À Alma, l’usine approche le million d’heures sans accident, sur une période d’un peu plus de deux ans. « Ça serait la deuxième fois que l’on atteint le million d’heure sans accident », note le directeur.

Un virage payant

La prévention des accidents a des avantages indéniables sur la santé des employés, mais ça représente aussi des économies pour les employeurs. D’une part, la main-d’œuvre qualifiée vaut très cher, « et il faut la dorloter », estime Pascal Rousseau. Mais la prime d’assurance payée à la Commission des normes, de l’équité, de la santé et de la sécurité (CNESST), est aussi calculée en fonction du nombre et de la gravité des accidents. La baisse du nombre d’accidents se reflète donc dans la baisse des primes d’assurances, qui passeront de 5,60 $ à 4,56 $ par tranche de 100 $ de salaire, entre 2020 et 2021, une différence de 18 %.

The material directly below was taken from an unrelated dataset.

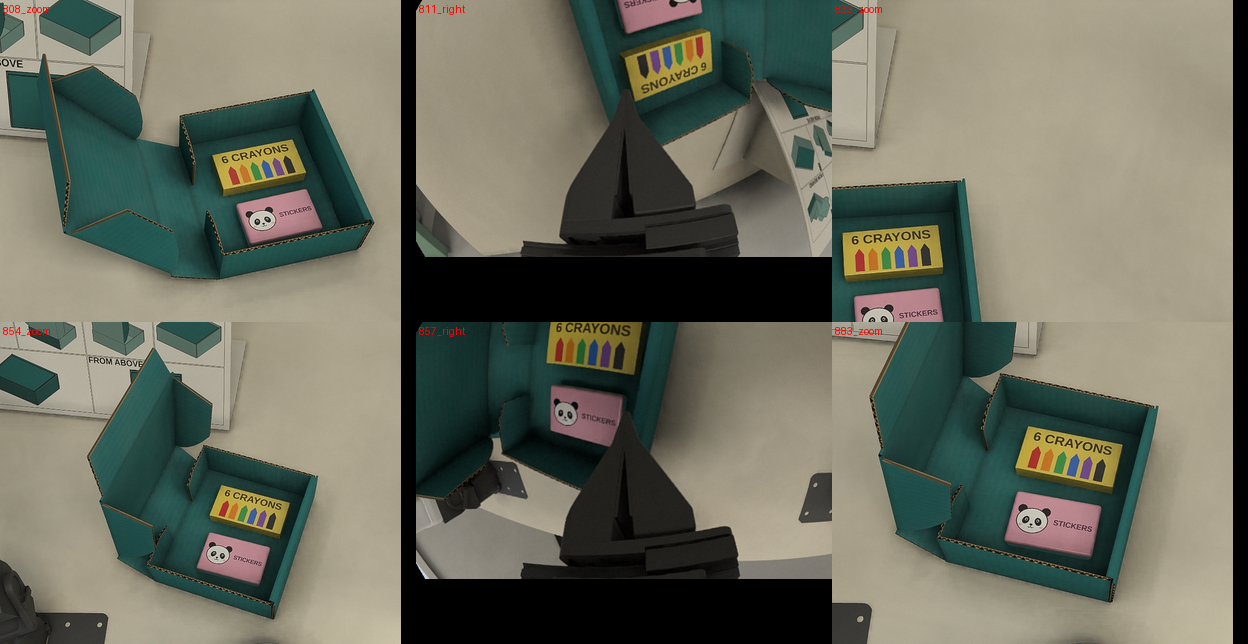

« Avant, les usines affichaient le nombre de pmp qui étaient produits chaque jour, alors qu’aujourd’hui, c’est le nombre de journées sans accident qui est à l’honneur, faisant la fierté des employés et des gestionnaires », remarque Pascal Rousseau.

2,5 M$ de bonus à la collectivité

Pour chaque tranche de 250 000 heures de travail sans accident, Produits forestiers Résolu remet un Prix du conseil d’administration pour la sécurité, soit 5000 $ pour une cause choisie par les employés. Par exemple, l’usine d’Alma a versé 15 000 $ (lors de l’atteinte de 750 000 heures sans accident) pour remplir les sacs d’écoles d’enfants dans le besoin, alors que Résolu a fait l’achat des sacs à dos. Au cours des 10 dernières années, PFR a ainsi remis 2,5 M$ à des organismes de charité ou à des causes supportées par les employés.